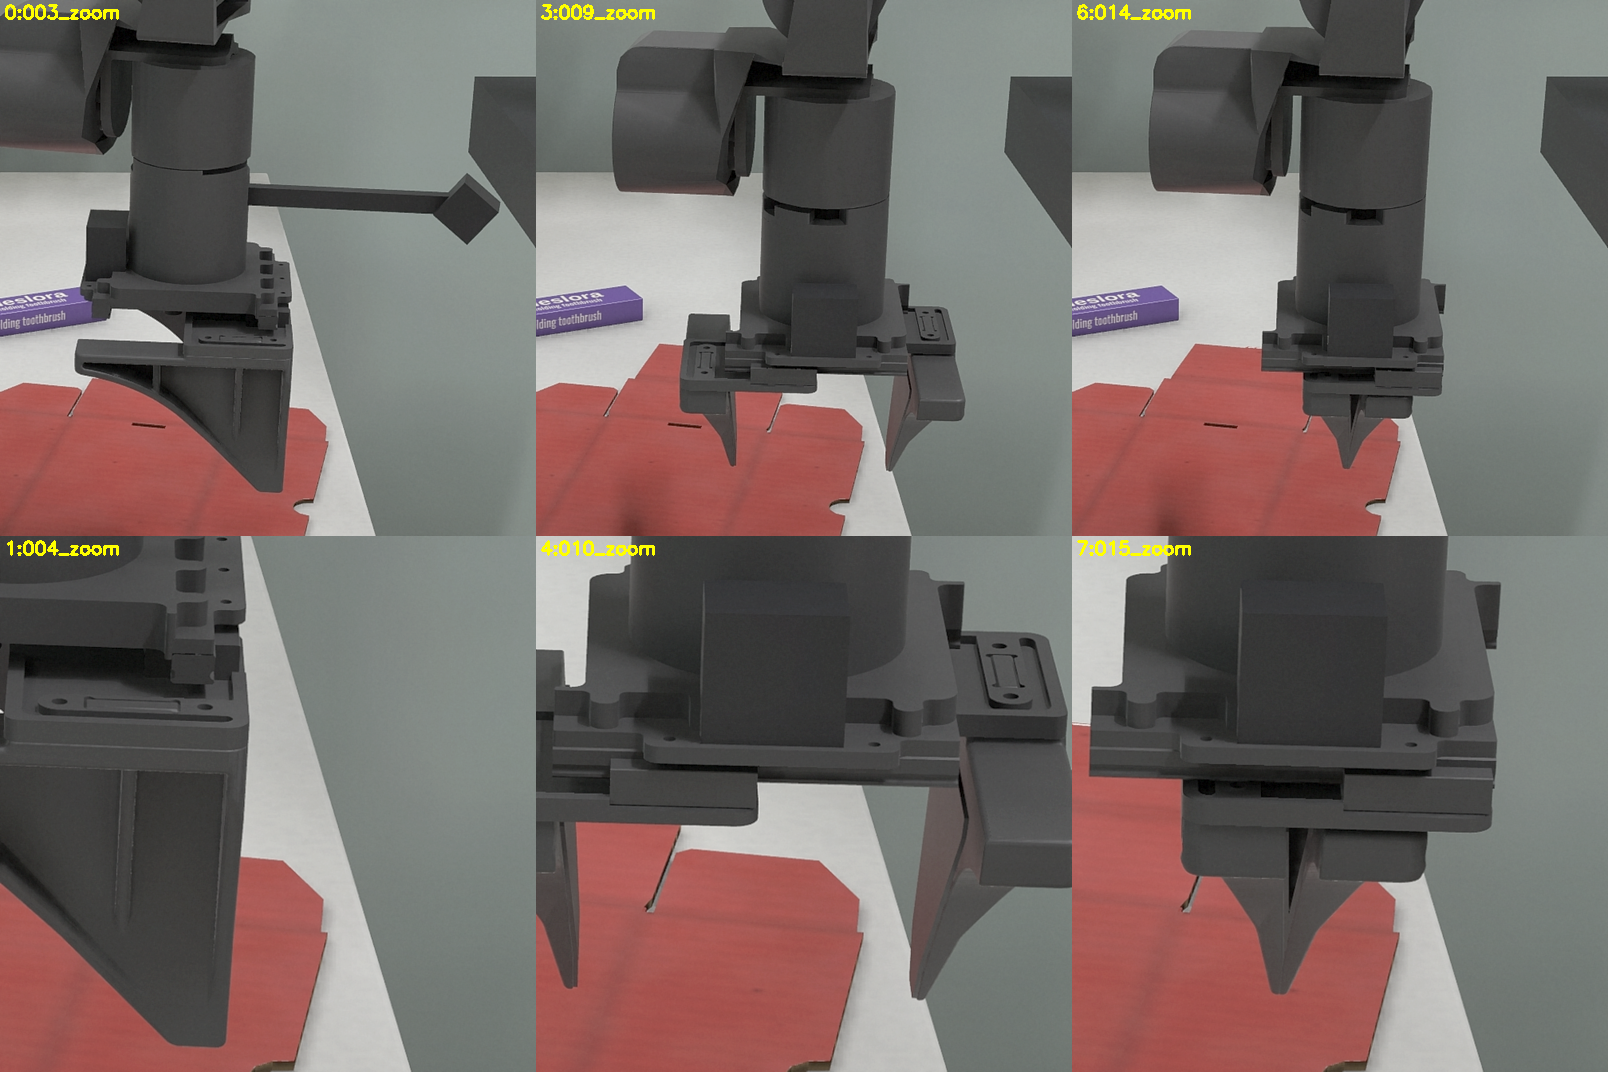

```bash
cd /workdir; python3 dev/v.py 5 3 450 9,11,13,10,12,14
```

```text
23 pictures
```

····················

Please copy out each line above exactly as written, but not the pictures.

```bash
cd /workdir; python3 dev/v.py 5 3 450 9,11,13,10,12,14
```

```text
23 pictures
```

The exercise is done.